YOU ARE AT:PolicyFCC 600 MHz incentive auction draws $8B in opening round ‘winning’ bids

FCC 600 MHz incentive auction draws $8B in opening round ‘winning’ bids

Bidding activity was top-heavy in the opening round of the FCC 600 MHz incentive auction, with demand outstripping supply in many markets

Despite some pessimism about the eventual outcome of the proceedings, the mobile telecommunications industry showed robust enthusiasm for the 600 MHz spectrum auction currently up for bid by the Federal Communications Commission.
The first round of forward bidding in the FCC’s 600 MHz incentive auction proceedings generated more than $8 billion in net “winning” bids, or roughly 10% of the more than $88 billion in total proceeds expected to be needed for a successful auction.

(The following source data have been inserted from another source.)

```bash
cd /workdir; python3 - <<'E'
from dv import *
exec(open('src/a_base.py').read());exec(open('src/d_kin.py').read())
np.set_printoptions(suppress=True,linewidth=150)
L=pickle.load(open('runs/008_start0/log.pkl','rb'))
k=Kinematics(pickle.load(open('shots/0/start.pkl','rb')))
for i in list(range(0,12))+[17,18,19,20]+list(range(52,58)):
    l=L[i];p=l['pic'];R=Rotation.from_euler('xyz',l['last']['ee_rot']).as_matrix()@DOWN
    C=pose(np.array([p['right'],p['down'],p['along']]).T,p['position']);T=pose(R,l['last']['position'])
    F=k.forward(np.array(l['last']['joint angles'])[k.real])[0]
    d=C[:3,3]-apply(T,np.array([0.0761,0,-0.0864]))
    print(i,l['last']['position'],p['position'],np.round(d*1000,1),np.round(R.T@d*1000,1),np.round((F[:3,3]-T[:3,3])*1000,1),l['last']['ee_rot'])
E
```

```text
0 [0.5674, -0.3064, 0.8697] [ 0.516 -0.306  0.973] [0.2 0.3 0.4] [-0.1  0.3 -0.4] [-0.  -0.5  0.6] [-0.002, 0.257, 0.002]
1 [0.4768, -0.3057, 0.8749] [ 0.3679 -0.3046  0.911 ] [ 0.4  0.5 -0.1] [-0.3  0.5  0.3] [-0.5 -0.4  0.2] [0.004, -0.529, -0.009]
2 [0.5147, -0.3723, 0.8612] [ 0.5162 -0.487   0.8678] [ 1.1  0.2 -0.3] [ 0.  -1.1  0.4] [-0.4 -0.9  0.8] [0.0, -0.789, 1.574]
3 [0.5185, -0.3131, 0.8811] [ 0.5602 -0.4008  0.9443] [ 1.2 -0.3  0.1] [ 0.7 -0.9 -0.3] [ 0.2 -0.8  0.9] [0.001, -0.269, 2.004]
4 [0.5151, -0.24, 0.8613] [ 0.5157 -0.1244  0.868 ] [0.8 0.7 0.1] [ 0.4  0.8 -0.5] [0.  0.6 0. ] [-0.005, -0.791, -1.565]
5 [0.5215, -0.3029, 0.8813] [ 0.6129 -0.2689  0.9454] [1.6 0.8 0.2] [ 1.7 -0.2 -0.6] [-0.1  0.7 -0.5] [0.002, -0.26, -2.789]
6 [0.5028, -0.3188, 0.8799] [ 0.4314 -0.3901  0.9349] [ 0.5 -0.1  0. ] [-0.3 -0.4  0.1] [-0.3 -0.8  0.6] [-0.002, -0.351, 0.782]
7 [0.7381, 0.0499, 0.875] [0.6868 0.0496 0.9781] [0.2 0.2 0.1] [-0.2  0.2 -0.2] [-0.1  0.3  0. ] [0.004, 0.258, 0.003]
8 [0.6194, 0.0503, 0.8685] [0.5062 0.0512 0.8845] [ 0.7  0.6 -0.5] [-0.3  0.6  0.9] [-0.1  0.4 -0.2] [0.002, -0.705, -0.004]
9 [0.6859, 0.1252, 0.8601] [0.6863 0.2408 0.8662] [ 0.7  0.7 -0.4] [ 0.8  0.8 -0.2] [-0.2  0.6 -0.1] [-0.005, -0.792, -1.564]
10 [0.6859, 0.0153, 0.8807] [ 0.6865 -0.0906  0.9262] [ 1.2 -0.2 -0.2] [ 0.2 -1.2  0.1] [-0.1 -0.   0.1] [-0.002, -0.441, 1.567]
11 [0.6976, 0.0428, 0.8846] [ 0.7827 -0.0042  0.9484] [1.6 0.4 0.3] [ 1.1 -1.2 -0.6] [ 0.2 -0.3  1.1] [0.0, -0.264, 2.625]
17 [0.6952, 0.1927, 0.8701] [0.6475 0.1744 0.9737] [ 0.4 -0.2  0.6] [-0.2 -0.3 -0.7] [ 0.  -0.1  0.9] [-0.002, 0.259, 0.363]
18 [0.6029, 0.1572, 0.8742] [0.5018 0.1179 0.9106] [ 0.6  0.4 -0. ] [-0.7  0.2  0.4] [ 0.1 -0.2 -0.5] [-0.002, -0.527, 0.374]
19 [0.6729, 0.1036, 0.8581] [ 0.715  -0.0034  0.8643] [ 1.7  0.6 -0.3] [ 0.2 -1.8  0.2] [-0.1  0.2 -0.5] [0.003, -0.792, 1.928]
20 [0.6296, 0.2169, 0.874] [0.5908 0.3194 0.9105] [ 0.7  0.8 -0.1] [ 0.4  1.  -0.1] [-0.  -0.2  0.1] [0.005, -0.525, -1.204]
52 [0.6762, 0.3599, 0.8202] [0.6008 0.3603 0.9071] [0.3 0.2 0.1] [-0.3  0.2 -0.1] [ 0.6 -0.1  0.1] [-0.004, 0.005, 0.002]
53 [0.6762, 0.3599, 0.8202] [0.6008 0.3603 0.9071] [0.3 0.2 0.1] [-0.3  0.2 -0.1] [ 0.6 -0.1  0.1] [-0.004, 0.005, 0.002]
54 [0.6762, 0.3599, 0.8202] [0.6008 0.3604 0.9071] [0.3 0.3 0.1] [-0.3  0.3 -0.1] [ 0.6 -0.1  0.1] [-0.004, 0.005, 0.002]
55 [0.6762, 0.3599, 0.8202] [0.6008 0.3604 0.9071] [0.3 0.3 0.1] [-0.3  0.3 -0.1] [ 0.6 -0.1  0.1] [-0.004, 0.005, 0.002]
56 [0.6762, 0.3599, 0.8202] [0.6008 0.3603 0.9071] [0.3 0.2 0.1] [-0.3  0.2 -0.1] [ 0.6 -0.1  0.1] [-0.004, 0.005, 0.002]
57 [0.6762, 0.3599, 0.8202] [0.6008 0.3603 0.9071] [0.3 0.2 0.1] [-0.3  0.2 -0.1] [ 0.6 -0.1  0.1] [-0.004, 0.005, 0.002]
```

Most of the initial bidding was heavily weighted toward the auction’s more populous licenses, which garnered significant interest from participants.
Following conclusion of the proceeding’s reverse auction, the FCC is offering up various blocks of spectrum across 428 partial economic areas, with each block containing 10 megahertz of spectrum.
As expected, the New York City-based partial economic area license block received the greatest amount of interest, with bidders putting in claims for 33 10-megahertz blocks of licenses at the opening price of $135 million per license. However, the FCC only has 10 of those blocks available, showing much greater demand currently than supply, and thus only 10 bids are counted toward the current total of net winning bids.
The Los Angeles-based PEA drew 20 bids for the five available license blocks at an opening round price of $100 million per block, followed by 28 bids for the 10 Chicago-based PEA blocks at $49.5 million per block. The San Francisco-based PEA saw the second-highest activity with 29 bids placed for 10 available PEA blocks at a price of $47.5 million per block.
By comparison, the opening round of the FCC’s AWS-3 auction, which finished with a record $41.3 billion in net proceeds, drew $1.8 billion in opening-round winning bids.
Similar to recent spectrum auctions, the FCC is only releasing bidding information on markets and not on which bidders have placed those bids. The current auction includes 62 qualified bidders, including the likes of Verizon Wireless, AT&T Mobility, T-Mobile US, U.S. Cellular and C Spire.
The FCC managed to clear a total of 126 megahertz of spectrum from television broadcasters as part of the reverse auction at a clearing target price in excess of $86 billion. Factoring in additional clearing and administrative charges, the bidders will need to post winning bids in excess of $88 billion in order for the current forward auction results to count. That amount came in well above expectations, leading many to note the FCC will likely need to conduct additional bidding stages in order to hit financial levels in line with bidding demand.
FCC Chairman Tom Wheeler acknowledged that the government agency may need to conduct further reverse auction stages should forward auction bidding not meet the current $86 billion clearing target. Those additional stages could result in less spectrum being transitioned from television broadcasters to mobile telecom operators, as well as the potential for the auction to stretch into next year.
The FCC previously said it will set aside 30 megahertz of the repackaged spectrum for carriers that do not already control a significant amount of sub-1 GHz spectrum holdings, which is predominately made up of AT&T and Verizon Communications.
T-Mobile US is expected to be the most aggressive bidder for the set-aside spectrum, with some predicting the carrier could spend up to $10 billion on licenses. While not eligible for the set-aside licenses, analysts predict AT&T could bid between $10 billion and $15 billion for licenses – having committed to at least $9 billion in bids as part of gaining approval of its DirecTV acquisition – while Verizon Communications is predicted to bid around $10 billion. Verizon Wireless is also expected to bid up to $10 billion on spectrum.
Sprint, which has sat out all of the FCC’s recent spectrum auctions, announced last year it would again sit out the competitive bidding process. The carrier noted a need to focus on improving its network and that it already had sufficient spectrum due to its vast portfolio in the 2.5 GHz spectrum band.
Following the six-hour opening round, the FCC is set to conduct a pair of two-hour bidding rounds each day through the end of this week.